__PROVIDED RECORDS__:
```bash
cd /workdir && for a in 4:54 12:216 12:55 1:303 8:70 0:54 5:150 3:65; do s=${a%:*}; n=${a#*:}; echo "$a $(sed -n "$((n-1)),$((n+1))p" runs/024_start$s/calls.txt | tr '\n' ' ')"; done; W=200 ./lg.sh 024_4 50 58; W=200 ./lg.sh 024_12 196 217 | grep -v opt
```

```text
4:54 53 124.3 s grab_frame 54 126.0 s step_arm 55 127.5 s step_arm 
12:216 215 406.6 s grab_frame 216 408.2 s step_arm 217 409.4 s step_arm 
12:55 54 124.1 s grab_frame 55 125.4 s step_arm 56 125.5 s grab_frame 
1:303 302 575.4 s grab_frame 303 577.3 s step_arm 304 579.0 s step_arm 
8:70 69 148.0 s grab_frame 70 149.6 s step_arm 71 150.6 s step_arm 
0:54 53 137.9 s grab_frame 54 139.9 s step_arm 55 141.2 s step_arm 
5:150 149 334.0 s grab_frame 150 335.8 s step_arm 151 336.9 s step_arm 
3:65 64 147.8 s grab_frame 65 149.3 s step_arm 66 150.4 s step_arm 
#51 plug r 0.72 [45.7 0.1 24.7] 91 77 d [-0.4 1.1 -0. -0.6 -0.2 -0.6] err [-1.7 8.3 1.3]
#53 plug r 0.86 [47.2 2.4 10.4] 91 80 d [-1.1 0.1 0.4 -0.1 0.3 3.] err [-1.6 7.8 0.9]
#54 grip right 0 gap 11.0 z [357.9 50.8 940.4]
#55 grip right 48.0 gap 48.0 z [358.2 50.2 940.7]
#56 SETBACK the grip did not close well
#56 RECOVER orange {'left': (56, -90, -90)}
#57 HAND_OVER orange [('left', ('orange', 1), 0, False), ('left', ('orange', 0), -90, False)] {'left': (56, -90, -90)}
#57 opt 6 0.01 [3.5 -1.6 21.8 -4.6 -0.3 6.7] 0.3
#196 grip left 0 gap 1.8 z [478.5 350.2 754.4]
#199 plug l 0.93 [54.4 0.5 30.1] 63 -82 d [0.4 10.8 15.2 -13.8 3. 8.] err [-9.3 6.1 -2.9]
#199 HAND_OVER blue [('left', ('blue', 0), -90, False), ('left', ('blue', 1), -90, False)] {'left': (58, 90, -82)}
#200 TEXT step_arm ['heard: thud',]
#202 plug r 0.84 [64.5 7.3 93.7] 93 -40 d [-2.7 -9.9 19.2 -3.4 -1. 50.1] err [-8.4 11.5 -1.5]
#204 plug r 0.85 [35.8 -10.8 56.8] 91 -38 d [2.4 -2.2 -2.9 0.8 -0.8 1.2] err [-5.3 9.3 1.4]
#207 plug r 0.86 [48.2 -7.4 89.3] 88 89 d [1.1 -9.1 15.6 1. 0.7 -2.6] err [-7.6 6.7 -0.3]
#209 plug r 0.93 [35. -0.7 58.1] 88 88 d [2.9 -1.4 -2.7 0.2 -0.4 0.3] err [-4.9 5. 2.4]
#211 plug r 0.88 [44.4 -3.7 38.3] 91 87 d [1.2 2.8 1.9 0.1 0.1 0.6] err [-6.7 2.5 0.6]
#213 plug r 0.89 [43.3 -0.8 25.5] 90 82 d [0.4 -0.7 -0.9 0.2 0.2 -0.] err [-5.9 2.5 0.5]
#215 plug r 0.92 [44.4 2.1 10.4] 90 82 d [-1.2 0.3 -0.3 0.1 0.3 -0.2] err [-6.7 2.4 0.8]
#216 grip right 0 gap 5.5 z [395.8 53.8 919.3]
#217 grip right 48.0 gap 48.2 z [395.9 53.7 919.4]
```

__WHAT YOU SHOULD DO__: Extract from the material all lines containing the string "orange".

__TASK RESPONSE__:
#56 RECOVER orange {'left': (56, -90, -90)}
#57 HAND_OVER orange [('left', ('orange', 1), 0, False), ('left', ('orange', 0), -90, False)] {'left': (56, -90, -90)}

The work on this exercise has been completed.